Showing posts with label Edgar Finalist. Show all posts
Showing posts with label Edgar Finalist. Show all posts

Jul 24, 2019

Where the Crawdads Sing by Delia Owens (2018) G.P. Putnam’s Sons (7/24)

Southern Fiction at its best.  This is the story of a little girl living in the Marsh of the North Carolina coast.  Her mother, then her siblings and finally, her Father leave here to grow-up on her own.  She attends school for a day but runs away back to her home in the marsh, where she can avoid the truant officers. 

She finally makes a friend with a boy who teaches her how to read.  He provides only textbooks about biology and science.  She also reads the book of poetry that her mother left behind.  He leaves her too, goes away to college and does not return to her.  While he’s gone, the local jock woos her and promises marriage and a new life.  She gives him a shell necklace that she made, and he promises to wear it for the rest of his life.  But she finds he is engaged to marry another girl from the town.  So, she rejects him.  

The college boy comes back and even though she will not trust him, he sees her collections of shells and feathers from the marsh and convinces her to write a book on the subject.  She does and it gets published.  With this money, she pays back taxes on her 300+ acre property inherited from her father.  

The local jock, drunk, reminiscent of her father, traps her in a local lagoon and tries to rape her.  She fights back and escapes but is noticed by some local fishermen.  

She’s invited to go see her publisher at a writer’s conference in Greensboro and takes the bus.  Everyone notices her, because she was dressed a little differently for the time.  While she’s gone, the jock dies, falling off a tower they’ve both been to before.  The mother, retrieving his personal effects, notices the shell necklace is missing.  

The marsh girl is accused of murdering the boy and goes to trial.  But in the end, the jury does not believe there is enough evidence to convict and she is let free.  She never returns to the town where she was shunned and accused of murder.  She does connect with the college boy and they live a life of research and love.  That is not the end of the story.  

Feb 5, 2019

Framed by James Ponti (2016) Aladdin

Florian Bates is your average 13 year-old, except he is very smart and has developed a method of solving puzzles he calls the Theory of All Small Things, or TOAST.  He teaches this method to his new best friend, Margaret.  His parents are a security expert and an art expert who both work at the local art museum.  While practicing toast at the museum, Florian and Margaret notice something suspicious.  A few days later, while visiting again, there is an art heist.  Florian helps find the three paintings before they even leave the premises.  Even though everyone is convinced that the Romanian Mafia is behind the theft.  This results in Florian being hired as a covert asset for the FBI.

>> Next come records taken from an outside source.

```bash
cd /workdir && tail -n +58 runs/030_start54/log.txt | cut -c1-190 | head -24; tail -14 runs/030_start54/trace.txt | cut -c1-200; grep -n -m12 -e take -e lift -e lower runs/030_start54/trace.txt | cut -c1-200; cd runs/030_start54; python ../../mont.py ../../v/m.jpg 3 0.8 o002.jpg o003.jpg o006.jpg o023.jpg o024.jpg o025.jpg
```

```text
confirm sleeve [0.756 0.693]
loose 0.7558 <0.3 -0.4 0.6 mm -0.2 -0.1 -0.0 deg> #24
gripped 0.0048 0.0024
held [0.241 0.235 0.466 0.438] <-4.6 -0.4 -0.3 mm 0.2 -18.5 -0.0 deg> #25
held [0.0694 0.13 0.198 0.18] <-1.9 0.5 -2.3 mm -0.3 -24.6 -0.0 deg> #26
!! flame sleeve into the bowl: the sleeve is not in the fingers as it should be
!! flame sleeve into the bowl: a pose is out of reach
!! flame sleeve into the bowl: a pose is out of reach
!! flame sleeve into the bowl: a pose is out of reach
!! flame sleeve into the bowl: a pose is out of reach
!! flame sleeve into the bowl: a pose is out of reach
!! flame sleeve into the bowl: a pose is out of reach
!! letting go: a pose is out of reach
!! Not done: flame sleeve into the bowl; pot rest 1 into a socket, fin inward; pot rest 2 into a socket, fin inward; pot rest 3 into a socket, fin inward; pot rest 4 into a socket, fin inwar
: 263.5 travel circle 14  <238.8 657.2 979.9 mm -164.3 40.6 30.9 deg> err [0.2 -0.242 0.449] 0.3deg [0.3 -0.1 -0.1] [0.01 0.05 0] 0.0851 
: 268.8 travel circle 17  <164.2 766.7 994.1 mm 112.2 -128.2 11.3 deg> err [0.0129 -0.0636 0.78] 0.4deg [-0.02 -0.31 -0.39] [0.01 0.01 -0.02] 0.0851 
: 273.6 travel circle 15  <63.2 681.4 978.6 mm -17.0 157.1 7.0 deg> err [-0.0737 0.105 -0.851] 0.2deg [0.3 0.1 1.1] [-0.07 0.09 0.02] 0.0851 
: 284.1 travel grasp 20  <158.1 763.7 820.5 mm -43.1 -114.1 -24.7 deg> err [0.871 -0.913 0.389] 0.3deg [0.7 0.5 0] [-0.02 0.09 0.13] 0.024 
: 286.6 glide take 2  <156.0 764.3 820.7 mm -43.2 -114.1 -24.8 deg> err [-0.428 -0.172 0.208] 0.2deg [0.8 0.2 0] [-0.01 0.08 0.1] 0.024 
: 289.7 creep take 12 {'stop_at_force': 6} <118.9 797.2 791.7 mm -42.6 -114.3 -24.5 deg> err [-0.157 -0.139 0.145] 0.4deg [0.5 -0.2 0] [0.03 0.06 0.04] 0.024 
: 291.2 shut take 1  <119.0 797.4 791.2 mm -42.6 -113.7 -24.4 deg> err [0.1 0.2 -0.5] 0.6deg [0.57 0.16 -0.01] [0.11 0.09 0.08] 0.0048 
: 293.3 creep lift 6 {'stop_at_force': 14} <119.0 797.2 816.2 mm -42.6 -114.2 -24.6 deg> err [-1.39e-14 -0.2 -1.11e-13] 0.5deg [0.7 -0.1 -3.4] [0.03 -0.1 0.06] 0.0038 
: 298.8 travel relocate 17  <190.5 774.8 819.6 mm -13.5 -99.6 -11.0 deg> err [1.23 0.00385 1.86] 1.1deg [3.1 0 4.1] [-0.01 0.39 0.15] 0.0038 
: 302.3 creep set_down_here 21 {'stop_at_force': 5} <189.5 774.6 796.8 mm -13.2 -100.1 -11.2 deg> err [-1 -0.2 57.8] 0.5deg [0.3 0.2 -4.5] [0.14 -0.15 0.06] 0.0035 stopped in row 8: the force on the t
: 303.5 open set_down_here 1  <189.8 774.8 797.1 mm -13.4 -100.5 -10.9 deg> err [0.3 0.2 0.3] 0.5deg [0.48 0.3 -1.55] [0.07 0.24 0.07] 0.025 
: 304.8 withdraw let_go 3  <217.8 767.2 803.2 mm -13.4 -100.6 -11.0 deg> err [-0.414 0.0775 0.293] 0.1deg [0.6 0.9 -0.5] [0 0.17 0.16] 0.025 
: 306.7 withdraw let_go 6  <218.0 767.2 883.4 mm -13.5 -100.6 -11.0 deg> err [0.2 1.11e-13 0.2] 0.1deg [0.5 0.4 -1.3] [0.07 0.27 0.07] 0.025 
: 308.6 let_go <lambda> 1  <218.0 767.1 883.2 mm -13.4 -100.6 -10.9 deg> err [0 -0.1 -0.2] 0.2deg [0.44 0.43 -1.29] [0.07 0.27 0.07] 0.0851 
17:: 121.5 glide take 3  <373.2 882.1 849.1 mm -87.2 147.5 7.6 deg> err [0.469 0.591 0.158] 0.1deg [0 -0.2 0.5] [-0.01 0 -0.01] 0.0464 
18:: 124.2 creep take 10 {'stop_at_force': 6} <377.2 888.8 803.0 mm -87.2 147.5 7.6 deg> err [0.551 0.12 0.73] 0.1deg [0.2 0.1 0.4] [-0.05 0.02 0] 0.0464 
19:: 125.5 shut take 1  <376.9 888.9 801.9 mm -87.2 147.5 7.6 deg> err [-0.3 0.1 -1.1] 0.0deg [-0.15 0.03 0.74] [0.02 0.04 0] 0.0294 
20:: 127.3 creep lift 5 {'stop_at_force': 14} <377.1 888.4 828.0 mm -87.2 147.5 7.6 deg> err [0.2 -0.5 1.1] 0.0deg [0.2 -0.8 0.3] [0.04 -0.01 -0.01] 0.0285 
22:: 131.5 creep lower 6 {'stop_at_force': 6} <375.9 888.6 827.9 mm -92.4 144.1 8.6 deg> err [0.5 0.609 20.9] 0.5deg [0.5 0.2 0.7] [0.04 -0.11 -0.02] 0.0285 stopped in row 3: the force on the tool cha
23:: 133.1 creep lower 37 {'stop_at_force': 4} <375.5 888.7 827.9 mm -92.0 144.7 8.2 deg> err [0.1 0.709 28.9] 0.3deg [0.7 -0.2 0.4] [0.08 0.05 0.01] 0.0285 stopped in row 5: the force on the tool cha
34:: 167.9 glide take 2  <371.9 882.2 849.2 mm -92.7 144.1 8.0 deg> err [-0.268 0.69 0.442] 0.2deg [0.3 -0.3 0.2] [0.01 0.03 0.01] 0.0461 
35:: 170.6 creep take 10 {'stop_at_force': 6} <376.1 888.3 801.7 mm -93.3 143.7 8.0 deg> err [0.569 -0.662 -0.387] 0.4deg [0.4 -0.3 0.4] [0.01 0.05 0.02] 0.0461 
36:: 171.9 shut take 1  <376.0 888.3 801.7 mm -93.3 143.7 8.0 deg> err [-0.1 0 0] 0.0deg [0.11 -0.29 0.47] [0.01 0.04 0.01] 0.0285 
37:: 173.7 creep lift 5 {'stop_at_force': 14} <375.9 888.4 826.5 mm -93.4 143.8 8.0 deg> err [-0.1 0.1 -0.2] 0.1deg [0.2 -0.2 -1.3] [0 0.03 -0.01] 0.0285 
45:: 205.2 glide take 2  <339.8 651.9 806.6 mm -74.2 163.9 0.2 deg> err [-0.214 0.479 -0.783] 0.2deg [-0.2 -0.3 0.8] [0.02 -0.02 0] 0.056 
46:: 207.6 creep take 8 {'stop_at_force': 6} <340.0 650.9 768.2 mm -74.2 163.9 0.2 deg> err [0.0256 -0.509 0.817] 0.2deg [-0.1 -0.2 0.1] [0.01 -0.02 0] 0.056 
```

Florian gets FBI training in self-defense and hostage survival.  He even gets some gadgets; a free for life metro card, which helps the FBI track his movements, and a pair of glasses that record video and even a panic button in the form of an asthma inhaler.

His friend Margaret wants him to use his unique talents to find her birth parents.  Florian is not sure she should get this information, but she’s his best friend and they set out to find what they can.  They visit the fire station where she was left as an infant and the captain remembers.  Only he never met her parents.

The head of the Romanian mafia in the U.S. is seen where Florian is watching his friend play and win the city championship soccer game.  The FBI take no chances and grab Florian and take him home.  And tell him he’s off the case.  But that doesn’t stop Florian and he and Margaret go to an open-to-the public reception at the Romanian embassy to spy of the mafia king-pin.  Only he sees them and they have to be rescued again.

While confined to his house, Florian figures-out that another painting was stolen and tells the FBI.  His mother secrets a chip of paint from the suspect picture and when the FBI analyze the chip, they know it’s a forgery.

But before they can figure out where the real painting is, Florian is kidnapped – by the kingpin.

Feb 19, 2016

Gone Girl by Gillian Flynn (2012) Ballentine Books

The book was so good, I hated it.  Ms. Flynn can pull your emotions every which way.  

On Nick and Amy Dunne’s fifth wedding anniversary, with the celebration planned and ready to get underway, Amy disappears.  The police jump to the regular conclusion that the husband killed the wife.  And Nick does himself no favors, caught in lie after lie.  The ending will make you jump.